Infirmation partielle 20 novembre 2025
Commentaire • 0
Sur la décision
| Référence : | CA Bordeaux, 2e ch. civ., 20 nov. 2025, n° 22/03378 |
|---|---|
| Juridiction : | Cour d'appel de Bordeaux |
| Numéro(s) : | 22/03378 |
| Importance : | Inédit |
| Décision précédente : | Tribunal de grande instance, 23 juin 2021, N° 20/03087 |
| Dispositif : | Autre |
| Date de dernière mise à jour : | 29 novembre 2025 |
| Lire la décision sur le site de la juridiction |
Sur les parties
| Avocat(s) : | |
|---|---|
| Cabinet(s) : | |
| Parties : | SAS immatriculée au RCS de [ Localité 8 ] sous le numéro, S.A.S. FRANCELOT |
Texte intégral
COUR D’APPEL DE BORDEAUX
2ème CHAMBRE CIVILE
— -------------------------
ARRÊT DU : 20 NOVEMBRE 2025
N° RG 22/03378 – N° Portalis DBVJ-V-B7G-MZLU
S.A.S. FRANCELOT
c/
[P] [B] épouse [S]
[F] [S]
Nature de la décision : AU FOND
Grosse délivrée le :
aux avocats
Décision déférée à la cour : jugement rendu le 23 juin 2021 par le TJ hors JAF, JEX, JLD, J. EXPRO, JCP de [Localité 2] (chambre : 7, RG : 20/03087) suivant déclaration d’appel du 29 juin 2021
APPELANTE :
S.A.S. FRANCELOT
SAS immatriculée au RCS de [Localité 8] sous le numéro 319 086 963, ayant son siège social sis [Adresse 3], prise en la personne de son représentant légal en exercice
Représentée par Me Thomas FERRANT de la SELARL CABINET FERRANT, avocat au barreau de BORDEAUX
INTIMÉS :
[P] [B] épouse [S]
née le 23 Août 1954 à [Localité 6] (59)
de nationalité Française
Profession : Cadre hospitalier,
demeurant [Adresse 1]
[F] [S]
né le 31 Janvier 1958 à [Localité 7]
de nationalité Française
Profession : Cadre commercial,
demeurant [Adresse 1]
Représentés par Me Mathilde KNIPILER, avocat au barreau de BORDEAUX
et assistés de Me Jérôme NORAY-ESPEIG de la SELARL NORAY-ESPEIG, avocat au barreau de TOULOUSE
COMPOSITION DE LA COUR :
En application des dispositions des articles 805 et 907 du code de procédure civile, l’affaire a été débattue le 07 octobre 2025 en audience publique, les avocats ne s’y étant pas opposés, devant Monsieur Rémi FIGEROU, Conseiller, qui a fait un rapport oral de l’affaire avant les plaidoiries,
Ce magistrat a rendu compte des plaidoiries dans le délibéré de la cour, composée de :
Monsieur Jacques BOUDY, Président
Monsieur Rémi FIGEROU, Conseiller
Madame Christine DEFOY, Conseillère
Greffier lors des débats : Madame Audrey COLLIN
ARRÊT :
— contradictoire
— prononcé publiquement par mise à disposition de l’arrêt au greffe de la cour, les parties en ayant été préalablement avisées dans les conditions prévues au deuxième alinéa de l’article 450 du code de procédure civile.
* * *
FAITS ET PROCÉDURE :
1. Par acte du 13 avril 2018, M. [F] [S] et Mme [P] [B], épouse [S] ont acquis auprès de la société par actions simplifiée Francelot en état futur d’achèvement, une maison jumelée à usage d’habitation sous le statut de la copropriété consistant le lot n°D2 de l’ensemble immobilier '[Adresse 5] sis [Adresse 4] à [Localité 9], moyennant le prix de 250 570.00 euros.
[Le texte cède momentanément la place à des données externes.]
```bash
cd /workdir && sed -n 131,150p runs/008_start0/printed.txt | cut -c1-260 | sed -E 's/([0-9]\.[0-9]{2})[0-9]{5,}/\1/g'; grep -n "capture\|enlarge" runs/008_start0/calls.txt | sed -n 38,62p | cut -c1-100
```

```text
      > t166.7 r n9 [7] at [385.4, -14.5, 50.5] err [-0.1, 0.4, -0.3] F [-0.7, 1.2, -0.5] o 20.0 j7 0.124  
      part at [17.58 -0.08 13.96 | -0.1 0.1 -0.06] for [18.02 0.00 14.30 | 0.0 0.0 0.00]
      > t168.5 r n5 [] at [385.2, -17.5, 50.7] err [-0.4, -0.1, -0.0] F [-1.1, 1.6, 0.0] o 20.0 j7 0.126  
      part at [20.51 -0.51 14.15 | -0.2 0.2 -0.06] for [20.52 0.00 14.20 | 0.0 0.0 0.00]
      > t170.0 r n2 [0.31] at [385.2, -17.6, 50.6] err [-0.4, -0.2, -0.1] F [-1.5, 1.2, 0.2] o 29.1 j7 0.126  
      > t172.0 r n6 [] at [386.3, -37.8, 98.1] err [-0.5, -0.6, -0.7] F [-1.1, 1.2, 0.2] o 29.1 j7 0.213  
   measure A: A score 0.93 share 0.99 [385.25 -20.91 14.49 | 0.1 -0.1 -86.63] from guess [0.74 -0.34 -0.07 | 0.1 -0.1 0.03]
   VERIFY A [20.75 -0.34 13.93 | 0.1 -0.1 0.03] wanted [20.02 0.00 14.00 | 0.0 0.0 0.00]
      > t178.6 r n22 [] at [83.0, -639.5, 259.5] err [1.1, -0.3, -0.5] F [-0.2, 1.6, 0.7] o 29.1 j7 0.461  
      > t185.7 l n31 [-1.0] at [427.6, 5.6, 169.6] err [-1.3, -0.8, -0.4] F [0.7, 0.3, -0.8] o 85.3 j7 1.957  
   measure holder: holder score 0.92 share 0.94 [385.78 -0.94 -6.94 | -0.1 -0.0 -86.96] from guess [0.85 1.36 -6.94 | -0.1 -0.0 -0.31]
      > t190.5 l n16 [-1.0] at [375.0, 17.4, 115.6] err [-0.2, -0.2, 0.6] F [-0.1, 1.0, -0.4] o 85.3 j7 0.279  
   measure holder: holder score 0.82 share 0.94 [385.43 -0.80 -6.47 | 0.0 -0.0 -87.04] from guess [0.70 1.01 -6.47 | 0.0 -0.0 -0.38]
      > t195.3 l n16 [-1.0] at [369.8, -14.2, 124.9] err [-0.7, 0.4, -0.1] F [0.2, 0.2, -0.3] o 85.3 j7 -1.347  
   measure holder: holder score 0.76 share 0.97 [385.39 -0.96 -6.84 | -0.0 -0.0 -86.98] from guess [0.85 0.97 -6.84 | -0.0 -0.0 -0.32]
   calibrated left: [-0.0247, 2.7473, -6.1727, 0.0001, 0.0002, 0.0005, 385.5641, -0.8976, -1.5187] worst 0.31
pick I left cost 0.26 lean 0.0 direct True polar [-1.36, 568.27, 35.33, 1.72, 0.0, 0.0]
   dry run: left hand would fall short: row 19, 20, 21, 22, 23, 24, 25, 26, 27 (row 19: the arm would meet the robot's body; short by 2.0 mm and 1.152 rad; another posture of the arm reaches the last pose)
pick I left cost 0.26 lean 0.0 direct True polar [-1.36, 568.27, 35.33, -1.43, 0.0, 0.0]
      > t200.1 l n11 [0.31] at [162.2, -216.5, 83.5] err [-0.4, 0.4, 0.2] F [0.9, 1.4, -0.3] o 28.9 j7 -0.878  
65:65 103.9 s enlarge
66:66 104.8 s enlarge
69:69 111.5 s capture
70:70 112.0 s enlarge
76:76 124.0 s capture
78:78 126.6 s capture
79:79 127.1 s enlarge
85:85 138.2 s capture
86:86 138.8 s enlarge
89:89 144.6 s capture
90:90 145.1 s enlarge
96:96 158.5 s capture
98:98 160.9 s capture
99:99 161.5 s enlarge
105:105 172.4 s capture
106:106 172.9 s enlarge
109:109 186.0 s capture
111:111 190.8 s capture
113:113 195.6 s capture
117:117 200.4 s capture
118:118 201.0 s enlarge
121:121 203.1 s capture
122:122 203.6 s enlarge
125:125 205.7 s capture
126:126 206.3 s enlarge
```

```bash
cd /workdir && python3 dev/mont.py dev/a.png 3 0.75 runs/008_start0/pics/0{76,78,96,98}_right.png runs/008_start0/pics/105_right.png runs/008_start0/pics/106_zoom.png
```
Sauf survenance d’un cas de force majeure ou d’une cause légitime de suspension du délai de livraison, le contrat prévoyait que la livraison devait intervenir au cours du 13ème mois après la signature de l’acte ou dans les 15 mois après le démarrage des travaux du logement étant alors précisé que le terme du délai était la date la plus tardive de l’alternative.
Par lettre recommandée avec accusé de réception en date du 24 mai 2019, la Sas Francelot a informé les époux [S] que la date de livraison avec remise des clés était fixée au 07 juin 2019 à 10h00.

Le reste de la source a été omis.